Ces raisons nous sont particulières : en voici de plus générales, et qui nous expliquent pourquoi, dans les pays germaniques eux-mêmes, en Allemagne ou en Angleterre, et jusqu’en Amérique, l’enseignement du latin continue d’occuper une si large place. C’est un côté de la question que M. Frary semble avoir et rangement négligé. Ne dirait-on pas à le lire que nous sommes le seul peuple au monde qui se soucie encore aujourd’hui des Scipions et des Gracques ? Nous nous attardons à contempler d’inutiles reliques ; on éleve nos enfans comme si tous les Français devaient être avocats, journalistes ou professeurs ; les lycées de la république sont toujours l’ancien collège des jésuites ; et pendant ce temps, l’Allemand nous devance, et l’Anglais nous dépasse ; leurs yeux se tournent vers l’avenir pour en deviner le secret ; ils sont déjà les ouvriers de la révolution dont nous ne savons nous préparer qu’à être les victimes. Mais la vérité, c’est qu’en attendant on apprend le latin dans les realschulen elles-mêmes de l’Allemagne ; le latin est la base de l’enseignement d’Harrow, de Rugby, d’Eton ; même on y fait jusqu’à des vers grecs ; et si l’on sait mieux le latin de l’autre côté du Rhin, c’est que l’on consacre plus de temps au latin dans les gymnases de Berlin que dans les lycées de Paris.
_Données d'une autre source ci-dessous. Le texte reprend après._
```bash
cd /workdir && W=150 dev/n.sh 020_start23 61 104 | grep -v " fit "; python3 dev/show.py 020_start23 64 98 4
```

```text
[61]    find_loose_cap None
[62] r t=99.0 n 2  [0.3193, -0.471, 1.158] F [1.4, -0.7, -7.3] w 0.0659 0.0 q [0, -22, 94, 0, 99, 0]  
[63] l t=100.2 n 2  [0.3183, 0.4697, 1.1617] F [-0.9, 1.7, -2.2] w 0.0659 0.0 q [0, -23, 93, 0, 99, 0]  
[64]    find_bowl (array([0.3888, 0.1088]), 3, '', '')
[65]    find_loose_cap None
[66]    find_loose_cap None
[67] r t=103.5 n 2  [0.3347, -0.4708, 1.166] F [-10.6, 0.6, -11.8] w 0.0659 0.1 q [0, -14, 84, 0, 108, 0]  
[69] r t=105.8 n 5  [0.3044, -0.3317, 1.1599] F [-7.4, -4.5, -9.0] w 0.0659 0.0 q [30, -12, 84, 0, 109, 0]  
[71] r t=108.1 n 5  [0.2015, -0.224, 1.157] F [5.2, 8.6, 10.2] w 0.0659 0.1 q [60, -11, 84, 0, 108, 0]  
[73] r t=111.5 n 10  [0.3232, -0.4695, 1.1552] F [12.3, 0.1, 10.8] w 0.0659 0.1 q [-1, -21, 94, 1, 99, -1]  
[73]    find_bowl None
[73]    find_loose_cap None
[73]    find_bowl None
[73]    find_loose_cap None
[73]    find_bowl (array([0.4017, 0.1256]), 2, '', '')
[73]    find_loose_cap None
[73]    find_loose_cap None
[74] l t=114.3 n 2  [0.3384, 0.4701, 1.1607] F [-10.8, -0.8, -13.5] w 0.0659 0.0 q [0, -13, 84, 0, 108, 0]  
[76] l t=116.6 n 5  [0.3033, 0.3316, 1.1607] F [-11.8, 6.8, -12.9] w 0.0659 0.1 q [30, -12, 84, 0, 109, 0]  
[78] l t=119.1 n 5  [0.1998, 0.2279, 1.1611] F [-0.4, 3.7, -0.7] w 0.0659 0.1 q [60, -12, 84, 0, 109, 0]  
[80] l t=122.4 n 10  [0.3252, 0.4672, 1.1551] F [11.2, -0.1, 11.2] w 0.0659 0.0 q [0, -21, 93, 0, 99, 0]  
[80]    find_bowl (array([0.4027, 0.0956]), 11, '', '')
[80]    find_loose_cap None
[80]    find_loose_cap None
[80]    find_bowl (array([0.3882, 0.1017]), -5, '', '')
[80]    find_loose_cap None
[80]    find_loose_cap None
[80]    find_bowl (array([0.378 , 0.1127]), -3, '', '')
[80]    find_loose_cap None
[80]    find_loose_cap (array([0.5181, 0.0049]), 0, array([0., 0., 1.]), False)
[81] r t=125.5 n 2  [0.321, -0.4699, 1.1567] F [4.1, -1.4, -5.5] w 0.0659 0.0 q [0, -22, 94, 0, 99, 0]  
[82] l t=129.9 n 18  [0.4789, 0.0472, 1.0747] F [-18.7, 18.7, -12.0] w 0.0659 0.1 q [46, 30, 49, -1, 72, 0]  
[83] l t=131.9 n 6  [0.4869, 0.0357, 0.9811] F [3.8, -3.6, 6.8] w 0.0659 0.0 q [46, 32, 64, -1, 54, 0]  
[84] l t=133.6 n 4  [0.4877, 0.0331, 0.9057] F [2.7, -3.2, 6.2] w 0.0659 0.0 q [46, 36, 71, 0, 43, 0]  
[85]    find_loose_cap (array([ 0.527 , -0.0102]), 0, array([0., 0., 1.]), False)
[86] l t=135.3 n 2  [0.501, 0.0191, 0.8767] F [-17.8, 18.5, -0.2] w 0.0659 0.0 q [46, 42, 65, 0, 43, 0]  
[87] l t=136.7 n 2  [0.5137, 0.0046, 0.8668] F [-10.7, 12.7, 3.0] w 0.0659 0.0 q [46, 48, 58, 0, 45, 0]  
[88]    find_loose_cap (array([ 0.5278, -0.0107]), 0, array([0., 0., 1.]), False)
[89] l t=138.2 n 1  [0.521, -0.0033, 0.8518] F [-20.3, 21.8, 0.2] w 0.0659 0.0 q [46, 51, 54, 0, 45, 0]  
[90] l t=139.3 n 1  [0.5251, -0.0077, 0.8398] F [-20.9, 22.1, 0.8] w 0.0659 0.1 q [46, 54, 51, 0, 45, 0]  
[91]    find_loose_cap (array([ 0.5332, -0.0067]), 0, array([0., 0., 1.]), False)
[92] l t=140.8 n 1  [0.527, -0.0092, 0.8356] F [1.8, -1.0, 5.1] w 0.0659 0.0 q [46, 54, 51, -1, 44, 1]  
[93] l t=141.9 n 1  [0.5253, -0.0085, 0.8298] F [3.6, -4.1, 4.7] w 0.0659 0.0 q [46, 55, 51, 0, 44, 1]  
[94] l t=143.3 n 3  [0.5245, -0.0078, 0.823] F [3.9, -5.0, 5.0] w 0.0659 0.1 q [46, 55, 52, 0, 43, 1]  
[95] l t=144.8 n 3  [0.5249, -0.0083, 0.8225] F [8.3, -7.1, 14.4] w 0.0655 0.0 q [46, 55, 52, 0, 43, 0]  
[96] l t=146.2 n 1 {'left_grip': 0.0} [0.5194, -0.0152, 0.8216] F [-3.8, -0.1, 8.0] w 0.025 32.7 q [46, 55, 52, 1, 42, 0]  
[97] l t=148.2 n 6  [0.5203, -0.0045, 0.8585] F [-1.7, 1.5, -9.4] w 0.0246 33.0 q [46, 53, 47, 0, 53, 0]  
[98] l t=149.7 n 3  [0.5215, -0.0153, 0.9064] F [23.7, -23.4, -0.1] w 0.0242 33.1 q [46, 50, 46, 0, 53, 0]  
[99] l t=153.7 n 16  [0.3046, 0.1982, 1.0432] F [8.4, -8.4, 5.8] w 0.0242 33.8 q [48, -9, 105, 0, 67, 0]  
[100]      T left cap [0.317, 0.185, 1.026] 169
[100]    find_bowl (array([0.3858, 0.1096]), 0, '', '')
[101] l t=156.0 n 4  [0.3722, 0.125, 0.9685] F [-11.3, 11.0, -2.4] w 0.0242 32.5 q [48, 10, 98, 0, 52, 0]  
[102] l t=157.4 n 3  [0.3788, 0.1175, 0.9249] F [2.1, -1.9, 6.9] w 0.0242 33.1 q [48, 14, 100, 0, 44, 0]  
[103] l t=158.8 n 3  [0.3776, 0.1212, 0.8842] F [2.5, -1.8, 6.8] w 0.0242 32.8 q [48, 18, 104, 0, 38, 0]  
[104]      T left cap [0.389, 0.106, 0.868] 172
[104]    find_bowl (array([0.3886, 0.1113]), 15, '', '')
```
Sans rappeler à ce propos que les antiquités de l’Allemagne et de l’Angleterre, comme les nôtres, sont en fait conservées dans des monumens latins, et indépendamment de l’utilité dont le latin peut être pour une connaissance vraiment scientifique du français et des autres langues romanes, on reconnaît donc aux classiques latins une valeur propre et absolue, qui manquerait, d’un commun avis, aux classiques anglais, allemands ou français. Ceux-ci ont leur valeur, qui est considérable, et l’on ne se fait faute, à l’occasion, de la célébrer, mais les autres en ont une autre, et pour être autre, elle n’est pas moindre, ni plus facile à suppléer.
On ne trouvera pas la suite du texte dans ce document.